Big Picture

Rony provides facilities to implement clustered services quickly. When you write your service using Rony framework, you write the minimum amount of boiler-place code. Most of the code generated by Rony.

Architect Diagram

Components

Edge

The outermost layer of Rony is edge.Server. This is the only object which you need to access all the capabilities of Rony. Edge servers are identifies by their unique id (i.e., replica set) in a cluster. When you write your code you can do different actions depending on the replica-set of the current node, find other edge servers by their replica-set or their unique id.

Edge servers are build of other sub-components. Gateway, Cluster, Tunnel and Store. In following we explain what is their responsibility of each component.

1. Gateway

Gateway is the only component of the edge which MUST be setup.
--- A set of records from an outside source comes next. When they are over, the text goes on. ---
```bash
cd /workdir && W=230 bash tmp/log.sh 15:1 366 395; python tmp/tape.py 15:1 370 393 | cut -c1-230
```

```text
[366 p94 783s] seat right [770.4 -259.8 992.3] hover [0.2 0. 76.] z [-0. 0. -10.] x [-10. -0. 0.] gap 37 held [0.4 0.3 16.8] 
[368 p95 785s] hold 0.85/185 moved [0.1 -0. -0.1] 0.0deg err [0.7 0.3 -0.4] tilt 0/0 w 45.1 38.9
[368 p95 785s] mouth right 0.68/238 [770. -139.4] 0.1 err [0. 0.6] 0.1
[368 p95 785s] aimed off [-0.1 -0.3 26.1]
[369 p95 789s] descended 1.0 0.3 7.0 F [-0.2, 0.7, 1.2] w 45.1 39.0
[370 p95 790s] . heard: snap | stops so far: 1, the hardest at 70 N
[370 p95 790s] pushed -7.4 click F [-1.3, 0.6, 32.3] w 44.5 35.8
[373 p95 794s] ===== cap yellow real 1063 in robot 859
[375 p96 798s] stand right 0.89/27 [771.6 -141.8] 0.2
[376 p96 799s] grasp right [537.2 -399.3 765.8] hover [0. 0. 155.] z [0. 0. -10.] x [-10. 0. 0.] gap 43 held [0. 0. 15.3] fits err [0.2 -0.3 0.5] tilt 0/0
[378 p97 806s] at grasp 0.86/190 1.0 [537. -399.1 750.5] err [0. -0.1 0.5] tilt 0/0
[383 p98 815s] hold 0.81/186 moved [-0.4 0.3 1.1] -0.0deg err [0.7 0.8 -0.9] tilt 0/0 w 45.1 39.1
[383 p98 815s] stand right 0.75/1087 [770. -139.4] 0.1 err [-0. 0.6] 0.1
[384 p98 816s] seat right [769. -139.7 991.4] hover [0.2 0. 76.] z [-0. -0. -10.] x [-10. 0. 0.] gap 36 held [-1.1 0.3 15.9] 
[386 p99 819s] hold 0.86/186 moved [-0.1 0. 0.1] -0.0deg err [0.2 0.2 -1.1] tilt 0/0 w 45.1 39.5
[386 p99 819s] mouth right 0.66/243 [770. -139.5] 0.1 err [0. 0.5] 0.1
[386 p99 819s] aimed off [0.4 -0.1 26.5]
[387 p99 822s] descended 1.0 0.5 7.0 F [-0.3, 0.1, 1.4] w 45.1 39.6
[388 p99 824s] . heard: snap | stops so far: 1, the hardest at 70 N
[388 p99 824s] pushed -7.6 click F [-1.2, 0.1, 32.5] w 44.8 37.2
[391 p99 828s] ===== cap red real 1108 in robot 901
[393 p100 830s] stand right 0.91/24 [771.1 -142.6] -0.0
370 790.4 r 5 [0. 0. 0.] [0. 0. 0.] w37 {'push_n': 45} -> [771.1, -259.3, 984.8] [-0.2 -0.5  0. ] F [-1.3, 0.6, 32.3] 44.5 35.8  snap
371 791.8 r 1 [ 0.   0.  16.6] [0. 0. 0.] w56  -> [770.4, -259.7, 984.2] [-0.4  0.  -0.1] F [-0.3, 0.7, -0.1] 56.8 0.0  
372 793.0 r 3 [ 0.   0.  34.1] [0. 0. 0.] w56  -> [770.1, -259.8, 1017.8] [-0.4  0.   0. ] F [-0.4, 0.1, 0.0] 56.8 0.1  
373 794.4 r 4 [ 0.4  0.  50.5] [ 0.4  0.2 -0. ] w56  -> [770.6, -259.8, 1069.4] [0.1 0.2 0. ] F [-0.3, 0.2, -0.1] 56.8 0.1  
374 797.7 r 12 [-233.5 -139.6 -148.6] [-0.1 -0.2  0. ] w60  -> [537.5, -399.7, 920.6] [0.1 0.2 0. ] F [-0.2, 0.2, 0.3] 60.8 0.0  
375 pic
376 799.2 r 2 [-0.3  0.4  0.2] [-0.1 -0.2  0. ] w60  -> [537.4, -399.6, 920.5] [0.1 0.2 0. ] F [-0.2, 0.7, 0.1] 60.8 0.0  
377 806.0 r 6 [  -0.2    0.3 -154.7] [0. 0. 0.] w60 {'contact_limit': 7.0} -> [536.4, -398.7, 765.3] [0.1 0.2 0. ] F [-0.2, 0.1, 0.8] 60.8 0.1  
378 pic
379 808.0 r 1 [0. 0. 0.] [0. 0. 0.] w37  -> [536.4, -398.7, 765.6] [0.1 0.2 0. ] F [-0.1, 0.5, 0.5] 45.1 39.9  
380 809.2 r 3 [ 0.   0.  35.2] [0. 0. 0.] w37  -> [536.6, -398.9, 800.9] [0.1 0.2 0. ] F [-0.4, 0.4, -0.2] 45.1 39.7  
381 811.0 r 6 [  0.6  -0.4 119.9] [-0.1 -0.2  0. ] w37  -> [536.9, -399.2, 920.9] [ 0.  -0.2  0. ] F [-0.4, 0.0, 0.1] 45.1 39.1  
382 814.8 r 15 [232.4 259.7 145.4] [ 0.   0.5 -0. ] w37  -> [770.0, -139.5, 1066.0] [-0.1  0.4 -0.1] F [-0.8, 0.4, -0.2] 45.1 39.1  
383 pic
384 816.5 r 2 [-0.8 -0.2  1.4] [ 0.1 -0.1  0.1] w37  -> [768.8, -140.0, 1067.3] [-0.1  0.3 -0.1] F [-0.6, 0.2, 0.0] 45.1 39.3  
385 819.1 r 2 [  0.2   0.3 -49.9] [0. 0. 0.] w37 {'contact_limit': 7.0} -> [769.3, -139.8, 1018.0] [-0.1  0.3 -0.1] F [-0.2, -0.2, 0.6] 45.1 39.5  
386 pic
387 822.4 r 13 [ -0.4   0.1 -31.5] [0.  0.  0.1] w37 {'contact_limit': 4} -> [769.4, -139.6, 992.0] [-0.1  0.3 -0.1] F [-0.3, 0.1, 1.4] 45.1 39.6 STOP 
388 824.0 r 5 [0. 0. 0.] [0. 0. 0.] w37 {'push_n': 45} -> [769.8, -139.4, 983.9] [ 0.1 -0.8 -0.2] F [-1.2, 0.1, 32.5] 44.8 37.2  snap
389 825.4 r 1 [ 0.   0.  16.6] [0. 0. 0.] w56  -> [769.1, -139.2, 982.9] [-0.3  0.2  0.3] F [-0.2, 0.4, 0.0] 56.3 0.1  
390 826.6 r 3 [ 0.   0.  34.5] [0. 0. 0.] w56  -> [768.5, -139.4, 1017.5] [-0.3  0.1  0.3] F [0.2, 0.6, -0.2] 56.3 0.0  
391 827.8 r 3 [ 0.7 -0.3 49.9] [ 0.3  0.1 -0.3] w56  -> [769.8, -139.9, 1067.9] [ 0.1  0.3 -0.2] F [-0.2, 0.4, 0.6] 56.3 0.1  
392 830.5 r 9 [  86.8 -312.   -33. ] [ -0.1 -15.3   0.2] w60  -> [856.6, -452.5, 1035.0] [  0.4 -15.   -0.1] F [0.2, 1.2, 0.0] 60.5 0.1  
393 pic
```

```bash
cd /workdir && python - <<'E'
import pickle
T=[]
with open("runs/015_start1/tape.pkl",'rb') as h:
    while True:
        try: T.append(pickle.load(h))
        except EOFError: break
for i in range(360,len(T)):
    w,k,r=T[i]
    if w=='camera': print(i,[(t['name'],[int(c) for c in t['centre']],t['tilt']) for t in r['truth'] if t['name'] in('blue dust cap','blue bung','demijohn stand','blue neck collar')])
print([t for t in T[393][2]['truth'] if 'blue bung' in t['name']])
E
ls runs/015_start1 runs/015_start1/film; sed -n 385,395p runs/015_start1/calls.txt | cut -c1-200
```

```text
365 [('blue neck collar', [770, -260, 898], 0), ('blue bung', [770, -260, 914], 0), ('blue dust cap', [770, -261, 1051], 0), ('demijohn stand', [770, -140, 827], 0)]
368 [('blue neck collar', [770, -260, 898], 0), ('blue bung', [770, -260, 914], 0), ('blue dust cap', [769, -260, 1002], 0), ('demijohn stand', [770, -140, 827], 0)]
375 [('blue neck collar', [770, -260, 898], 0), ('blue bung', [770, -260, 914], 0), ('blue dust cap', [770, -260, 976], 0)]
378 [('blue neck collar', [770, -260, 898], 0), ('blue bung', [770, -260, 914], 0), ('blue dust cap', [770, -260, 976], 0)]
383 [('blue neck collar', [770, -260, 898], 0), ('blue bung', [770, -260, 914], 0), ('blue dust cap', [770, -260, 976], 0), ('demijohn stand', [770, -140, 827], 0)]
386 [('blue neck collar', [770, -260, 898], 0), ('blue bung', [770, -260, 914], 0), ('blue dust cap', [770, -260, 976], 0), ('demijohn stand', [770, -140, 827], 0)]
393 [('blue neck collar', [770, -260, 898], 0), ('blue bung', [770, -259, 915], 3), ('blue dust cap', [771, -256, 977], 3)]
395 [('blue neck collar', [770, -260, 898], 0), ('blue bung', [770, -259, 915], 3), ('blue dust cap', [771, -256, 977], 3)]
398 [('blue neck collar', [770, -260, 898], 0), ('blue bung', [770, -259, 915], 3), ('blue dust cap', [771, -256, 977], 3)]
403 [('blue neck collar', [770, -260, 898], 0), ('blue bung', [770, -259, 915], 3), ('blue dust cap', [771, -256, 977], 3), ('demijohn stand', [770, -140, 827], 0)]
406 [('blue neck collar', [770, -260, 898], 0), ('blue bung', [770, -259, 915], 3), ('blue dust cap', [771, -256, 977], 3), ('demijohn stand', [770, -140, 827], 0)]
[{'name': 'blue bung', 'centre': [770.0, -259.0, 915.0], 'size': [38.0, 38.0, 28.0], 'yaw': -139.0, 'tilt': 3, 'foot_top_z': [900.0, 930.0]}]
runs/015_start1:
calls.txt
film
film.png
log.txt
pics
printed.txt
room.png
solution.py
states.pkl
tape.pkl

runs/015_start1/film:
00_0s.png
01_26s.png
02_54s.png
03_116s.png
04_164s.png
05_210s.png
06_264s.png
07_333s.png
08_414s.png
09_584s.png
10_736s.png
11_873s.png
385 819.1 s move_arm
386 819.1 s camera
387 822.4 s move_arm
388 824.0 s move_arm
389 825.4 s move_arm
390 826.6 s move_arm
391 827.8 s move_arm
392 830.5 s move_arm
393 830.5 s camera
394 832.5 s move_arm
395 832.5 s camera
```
You cannot have an edge server without any gateway defined. Gateway manages the connection between edge.Server and external clients. Clients could talk to the gateway by http, websocket or both.

2. Cluster

Cluster is an OPTIONAL component of the edge server. Cluster manages the cluster as its name spoiled. You set up cluster when initializing your edge server. Cluster communicates with each other by using gossip protocol. You can get information about the current node or any other node in the cluster by accessing Cluster components.

3. Tunnel

Tunnel is an OPTIONAL component of the edge server. Tunnel provides end-to-end communication between edge server. Rony recommends to use Tunnel with the information collected from Cluster component.

4. Store

Store is a REQUIRED component of the edge server. Store provides persistent key-value store. It is useful and could be used to by you to extend your ability to save structured data locally. It supports TTL on keys.


Context

Rony has three type contexts. They provide three layer of separation. rony.Conn edge.DispatchCtx and edge.RequestCtx are the layered contexts of Rony.

|--- Conn ----------------------------------------|
|   |--- DispatchCtx --------------------------|  |
|   |   |--- RequestCtx -------------------|   |  |
|   |   |--- RequestCtx -------------------|   |  |
|   |   |   .                              |   |  |
|   |   |   .                              |   |  |
|   |------------------------------------------|  |
|                                                 |
|   |--- DispatchCtx --------------------------|  |
|   |   |--- RequestCtx -------------------|   |  |
|   |   |--- RequestCtx -------------------|   |  |
|   |------------------------------------------|  |
|                                                 |
|                      .                          |
|                      .                          |
|-------------------------------------------------|

1. Conn

Conn is the outermost context. It is created when a connection established between client and edge server. It is destroyed when the connection closed. Connections could be Persistent (i.e., websocket) or Non-Persistent (i.e., http).

2. DispatchCtx

DispatchCtx is created when a message (i.e., MessageEnvelop or MessageContainer) received. It will exist until the last request executed. In other words if the received message was MessageEnvelope then DispatchCtx has only one RequestCtx and if the received message was MessageContainer then DispatchCtx has as many RequestCtx as the number of message envelops it contains.

3. RequestCtx

RequestCtx is the latest context which actually is accessed by the developer. Each RPC handler has a reference to its RequestCtx. You have access to other sub-components such as Cluster, Tunnel and Store through the RequestCtx.